To which Russell replied, "I admire your desire to avoid an adversarial situation but the seem to be impossible with the Chinese communists."

LeDuc did not immediately respond to a request for comment.

More than a year later in June 2021, after the lab-leak hypothesis gained mainstream credibility after being attacked by Fauci and others as a "conspiracy theory," LeDuc gave another interview to the Daily News saying there was no new scientific evidence that changed his opinion on the origins of the virus.

“I’m not aware of anything new,” he told the paper. "That’s the same answer I would have given you six months ago.”

Nevertheless, LeDuc called on governments and scientists to continue investigations into the origins of the pandemic.

“I think we need to keep looking at the facts, follow the science and keep pushing to identify it,” he said.

He identified reports that three Wuhan researchers were hospitalized with symptoms consistent with COVID-19 in November 2019 as one of many reasons to investigate, but expressed doubt that the sick lab workers were significant.

“The fact that three people went to the hospital or contracted a respiratory disease in respiratory disease season, it’s intriguing, but it’s certainly not a smoking gun,” he said.

"The challenge is going to be getting good transparency from the Chinese government,” he added.
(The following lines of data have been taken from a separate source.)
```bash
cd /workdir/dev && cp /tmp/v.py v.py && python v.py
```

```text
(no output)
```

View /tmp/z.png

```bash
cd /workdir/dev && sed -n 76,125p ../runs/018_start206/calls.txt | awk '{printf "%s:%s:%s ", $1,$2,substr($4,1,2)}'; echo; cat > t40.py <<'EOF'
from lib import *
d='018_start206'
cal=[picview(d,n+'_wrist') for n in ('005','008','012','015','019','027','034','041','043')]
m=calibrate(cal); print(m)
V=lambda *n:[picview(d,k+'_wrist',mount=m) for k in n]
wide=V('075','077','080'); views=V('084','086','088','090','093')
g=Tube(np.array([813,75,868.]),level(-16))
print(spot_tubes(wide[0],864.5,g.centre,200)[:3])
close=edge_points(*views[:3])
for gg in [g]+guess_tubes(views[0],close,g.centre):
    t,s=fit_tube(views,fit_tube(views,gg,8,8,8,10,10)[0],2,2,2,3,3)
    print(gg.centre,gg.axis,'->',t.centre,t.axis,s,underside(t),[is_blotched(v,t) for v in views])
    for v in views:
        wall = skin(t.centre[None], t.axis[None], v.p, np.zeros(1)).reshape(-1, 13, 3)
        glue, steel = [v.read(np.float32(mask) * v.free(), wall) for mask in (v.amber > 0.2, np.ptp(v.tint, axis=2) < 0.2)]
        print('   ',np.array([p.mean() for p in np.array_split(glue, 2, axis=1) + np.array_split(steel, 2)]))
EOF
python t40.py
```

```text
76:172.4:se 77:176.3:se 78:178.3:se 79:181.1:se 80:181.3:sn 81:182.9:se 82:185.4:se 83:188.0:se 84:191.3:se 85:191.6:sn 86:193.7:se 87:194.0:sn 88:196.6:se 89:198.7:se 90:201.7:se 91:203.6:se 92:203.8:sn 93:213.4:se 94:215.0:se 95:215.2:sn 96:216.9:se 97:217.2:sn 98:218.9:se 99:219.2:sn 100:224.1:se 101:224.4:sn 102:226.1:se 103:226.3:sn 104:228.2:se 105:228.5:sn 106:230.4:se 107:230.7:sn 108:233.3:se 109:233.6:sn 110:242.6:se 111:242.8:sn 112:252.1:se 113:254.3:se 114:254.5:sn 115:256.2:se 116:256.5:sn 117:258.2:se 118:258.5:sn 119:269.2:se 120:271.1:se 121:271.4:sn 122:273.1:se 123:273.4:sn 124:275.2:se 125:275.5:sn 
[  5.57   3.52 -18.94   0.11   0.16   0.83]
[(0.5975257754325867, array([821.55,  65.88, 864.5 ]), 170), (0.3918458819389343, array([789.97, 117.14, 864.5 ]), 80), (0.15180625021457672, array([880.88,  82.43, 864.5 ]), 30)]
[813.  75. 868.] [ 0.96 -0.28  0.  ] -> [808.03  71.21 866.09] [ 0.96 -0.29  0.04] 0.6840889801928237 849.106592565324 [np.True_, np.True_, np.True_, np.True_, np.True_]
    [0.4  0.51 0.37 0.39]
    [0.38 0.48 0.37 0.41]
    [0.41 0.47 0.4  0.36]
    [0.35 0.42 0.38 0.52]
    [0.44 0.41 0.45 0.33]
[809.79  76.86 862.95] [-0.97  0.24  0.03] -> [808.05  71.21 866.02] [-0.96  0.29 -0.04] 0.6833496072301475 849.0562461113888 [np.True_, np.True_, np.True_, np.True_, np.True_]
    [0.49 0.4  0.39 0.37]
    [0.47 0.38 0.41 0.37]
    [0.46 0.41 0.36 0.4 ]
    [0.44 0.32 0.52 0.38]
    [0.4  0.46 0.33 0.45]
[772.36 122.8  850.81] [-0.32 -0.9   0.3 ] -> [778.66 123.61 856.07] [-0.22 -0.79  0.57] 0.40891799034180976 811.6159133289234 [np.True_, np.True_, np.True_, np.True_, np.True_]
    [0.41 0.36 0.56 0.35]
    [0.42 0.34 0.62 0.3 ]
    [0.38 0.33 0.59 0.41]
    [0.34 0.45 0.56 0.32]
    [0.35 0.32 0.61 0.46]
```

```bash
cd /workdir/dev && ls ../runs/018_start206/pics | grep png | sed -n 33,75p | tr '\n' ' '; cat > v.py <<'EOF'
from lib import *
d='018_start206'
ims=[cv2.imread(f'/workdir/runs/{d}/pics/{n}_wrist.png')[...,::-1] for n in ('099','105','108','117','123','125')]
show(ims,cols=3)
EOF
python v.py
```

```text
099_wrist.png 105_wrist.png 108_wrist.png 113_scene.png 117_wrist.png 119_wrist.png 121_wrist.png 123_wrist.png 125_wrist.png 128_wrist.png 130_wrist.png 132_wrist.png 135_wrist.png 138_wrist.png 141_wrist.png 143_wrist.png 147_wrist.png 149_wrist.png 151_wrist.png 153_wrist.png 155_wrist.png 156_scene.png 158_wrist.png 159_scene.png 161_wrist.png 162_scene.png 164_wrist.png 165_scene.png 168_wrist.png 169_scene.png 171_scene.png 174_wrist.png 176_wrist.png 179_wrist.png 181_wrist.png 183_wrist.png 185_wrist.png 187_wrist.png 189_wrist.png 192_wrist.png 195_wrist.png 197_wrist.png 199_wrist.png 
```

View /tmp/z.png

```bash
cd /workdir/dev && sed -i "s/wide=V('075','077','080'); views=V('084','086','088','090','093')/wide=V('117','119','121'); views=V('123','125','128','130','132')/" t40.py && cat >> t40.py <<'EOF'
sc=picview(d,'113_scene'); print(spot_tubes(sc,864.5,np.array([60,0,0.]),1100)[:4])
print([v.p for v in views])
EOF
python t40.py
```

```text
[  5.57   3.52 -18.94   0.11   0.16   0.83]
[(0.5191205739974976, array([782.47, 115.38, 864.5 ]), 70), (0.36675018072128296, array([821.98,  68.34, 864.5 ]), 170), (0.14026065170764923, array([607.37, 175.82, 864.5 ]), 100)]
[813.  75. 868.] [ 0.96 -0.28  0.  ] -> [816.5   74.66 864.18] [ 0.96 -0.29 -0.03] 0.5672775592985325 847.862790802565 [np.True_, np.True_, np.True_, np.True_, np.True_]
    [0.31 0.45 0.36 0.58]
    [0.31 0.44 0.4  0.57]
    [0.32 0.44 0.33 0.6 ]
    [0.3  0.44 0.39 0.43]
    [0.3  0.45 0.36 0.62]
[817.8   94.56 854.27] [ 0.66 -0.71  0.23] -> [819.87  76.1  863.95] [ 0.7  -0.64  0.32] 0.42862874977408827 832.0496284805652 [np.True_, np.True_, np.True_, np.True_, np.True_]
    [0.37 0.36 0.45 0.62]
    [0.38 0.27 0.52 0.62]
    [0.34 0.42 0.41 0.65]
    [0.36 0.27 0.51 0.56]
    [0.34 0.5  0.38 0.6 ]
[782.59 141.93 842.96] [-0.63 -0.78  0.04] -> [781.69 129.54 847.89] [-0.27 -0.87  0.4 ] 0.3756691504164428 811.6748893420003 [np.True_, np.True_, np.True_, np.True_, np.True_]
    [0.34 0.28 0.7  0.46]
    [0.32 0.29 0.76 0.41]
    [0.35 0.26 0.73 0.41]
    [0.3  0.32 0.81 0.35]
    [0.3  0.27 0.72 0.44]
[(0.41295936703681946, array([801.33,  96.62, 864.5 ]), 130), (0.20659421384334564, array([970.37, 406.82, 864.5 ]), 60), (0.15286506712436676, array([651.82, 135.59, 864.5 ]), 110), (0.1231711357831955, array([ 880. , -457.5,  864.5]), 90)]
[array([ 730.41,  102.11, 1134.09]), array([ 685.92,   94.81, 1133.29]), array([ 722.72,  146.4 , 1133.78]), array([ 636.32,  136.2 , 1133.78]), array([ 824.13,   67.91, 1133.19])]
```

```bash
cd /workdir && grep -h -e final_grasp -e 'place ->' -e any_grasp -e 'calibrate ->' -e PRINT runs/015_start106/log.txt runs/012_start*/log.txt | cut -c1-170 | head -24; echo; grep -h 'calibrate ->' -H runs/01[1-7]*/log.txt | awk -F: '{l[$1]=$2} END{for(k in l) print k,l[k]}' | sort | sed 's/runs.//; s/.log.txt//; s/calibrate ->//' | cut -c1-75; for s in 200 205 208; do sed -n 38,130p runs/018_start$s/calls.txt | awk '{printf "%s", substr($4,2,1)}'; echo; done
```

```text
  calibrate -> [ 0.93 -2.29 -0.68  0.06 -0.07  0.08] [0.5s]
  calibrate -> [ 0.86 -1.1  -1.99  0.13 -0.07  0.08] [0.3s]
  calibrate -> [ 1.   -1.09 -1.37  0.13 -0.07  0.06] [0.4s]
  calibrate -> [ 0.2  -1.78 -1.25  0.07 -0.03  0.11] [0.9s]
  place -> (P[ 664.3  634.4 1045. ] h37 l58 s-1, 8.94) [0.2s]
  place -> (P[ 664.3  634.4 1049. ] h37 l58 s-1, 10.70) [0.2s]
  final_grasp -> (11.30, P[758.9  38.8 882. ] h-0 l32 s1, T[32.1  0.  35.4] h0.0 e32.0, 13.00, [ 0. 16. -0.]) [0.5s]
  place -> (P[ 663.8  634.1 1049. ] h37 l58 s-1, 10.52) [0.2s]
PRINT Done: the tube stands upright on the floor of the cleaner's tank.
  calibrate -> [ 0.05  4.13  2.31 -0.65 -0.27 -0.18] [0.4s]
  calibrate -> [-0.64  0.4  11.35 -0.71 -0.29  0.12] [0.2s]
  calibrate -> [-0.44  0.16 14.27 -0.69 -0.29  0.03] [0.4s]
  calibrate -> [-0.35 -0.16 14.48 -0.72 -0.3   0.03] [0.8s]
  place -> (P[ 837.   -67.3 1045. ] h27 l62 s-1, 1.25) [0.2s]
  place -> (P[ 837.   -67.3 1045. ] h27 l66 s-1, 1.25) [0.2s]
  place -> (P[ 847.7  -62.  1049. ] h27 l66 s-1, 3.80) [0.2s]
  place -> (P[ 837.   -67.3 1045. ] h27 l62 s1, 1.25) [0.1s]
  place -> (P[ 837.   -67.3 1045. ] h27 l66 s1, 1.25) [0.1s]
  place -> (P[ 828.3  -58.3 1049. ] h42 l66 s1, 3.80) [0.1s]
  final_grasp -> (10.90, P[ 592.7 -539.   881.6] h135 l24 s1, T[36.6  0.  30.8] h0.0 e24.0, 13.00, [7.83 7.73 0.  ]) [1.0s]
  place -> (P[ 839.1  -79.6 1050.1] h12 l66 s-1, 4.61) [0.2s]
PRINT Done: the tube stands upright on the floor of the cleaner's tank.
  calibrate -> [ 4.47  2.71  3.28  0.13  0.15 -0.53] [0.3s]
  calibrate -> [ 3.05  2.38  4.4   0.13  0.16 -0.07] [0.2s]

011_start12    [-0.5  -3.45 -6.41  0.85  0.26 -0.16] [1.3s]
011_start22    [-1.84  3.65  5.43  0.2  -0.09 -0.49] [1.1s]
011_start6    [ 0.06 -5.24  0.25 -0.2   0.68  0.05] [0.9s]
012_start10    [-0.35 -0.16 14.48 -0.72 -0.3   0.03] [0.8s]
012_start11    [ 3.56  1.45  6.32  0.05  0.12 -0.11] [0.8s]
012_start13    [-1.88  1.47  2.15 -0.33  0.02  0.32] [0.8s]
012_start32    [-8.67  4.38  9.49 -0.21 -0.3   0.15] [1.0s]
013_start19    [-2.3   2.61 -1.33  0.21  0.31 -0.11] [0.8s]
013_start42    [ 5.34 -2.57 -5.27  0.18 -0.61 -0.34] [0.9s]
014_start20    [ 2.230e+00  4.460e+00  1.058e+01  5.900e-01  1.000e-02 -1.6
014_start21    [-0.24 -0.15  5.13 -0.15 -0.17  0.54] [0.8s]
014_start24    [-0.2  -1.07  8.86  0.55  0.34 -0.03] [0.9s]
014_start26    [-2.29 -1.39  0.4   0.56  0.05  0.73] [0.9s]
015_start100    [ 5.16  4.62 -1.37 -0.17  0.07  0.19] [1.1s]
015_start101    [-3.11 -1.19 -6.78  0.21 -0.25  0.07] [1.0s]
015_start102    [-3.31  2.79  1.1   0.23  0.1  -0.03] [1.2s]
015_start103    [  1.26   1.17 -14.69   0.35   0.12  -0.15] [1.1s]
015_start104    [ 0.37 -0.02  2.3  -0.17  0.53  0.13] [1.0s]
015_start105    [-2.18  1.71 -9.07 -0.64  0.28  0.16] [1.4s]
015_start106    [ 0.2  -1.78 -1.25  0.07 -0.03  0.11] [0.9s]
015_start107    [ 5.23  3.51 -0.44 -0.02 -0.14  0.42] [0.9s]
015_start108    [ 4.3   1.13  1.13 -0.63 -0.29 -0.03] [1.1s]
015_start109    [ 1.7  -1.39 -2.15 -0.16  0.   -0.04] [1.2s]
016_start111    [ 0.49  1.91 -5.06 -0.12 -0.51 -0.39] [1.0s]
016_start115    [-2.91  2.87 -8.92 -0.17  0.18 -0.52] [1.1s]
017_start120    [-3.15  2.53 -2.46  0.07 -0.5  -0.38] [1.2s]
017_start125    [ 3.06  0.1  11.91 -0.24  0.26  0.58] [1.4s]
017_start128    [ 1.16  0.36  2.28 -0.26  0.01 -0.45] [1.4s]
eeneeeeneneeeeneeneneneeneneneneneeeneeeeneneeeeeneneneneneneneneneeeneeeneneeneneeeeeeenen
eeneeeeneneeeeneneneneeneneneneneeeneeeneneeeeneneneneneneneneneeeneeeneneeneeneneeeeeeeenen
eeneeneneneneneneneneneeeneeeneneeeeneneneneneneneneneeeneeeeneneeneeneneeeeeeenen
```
Indeed, the Chinese government has stonewalled investigations into the origins of the COVID-19 pandemic. After one attempted investigation by the World Health Organization had its findings heavily criticized for placing too much trust in the words of Chinese officials, a second investigative team was commissioned to begin a renewed investigation into the origins of the virus.

However, some researchers are skeptical that the WHO can get China to cooperate, given that the communist government strongly denies that the coronavirus outbreak originated at the Wuhan Institute of Virology.

As LeDuc himself acknowledged, Chinese officials at the Wuhan lab had an opportunity to be transparent when he sent Dr. Yuan several important questions about the lab-leak theory they could have answered in February 2020. He never got an answer.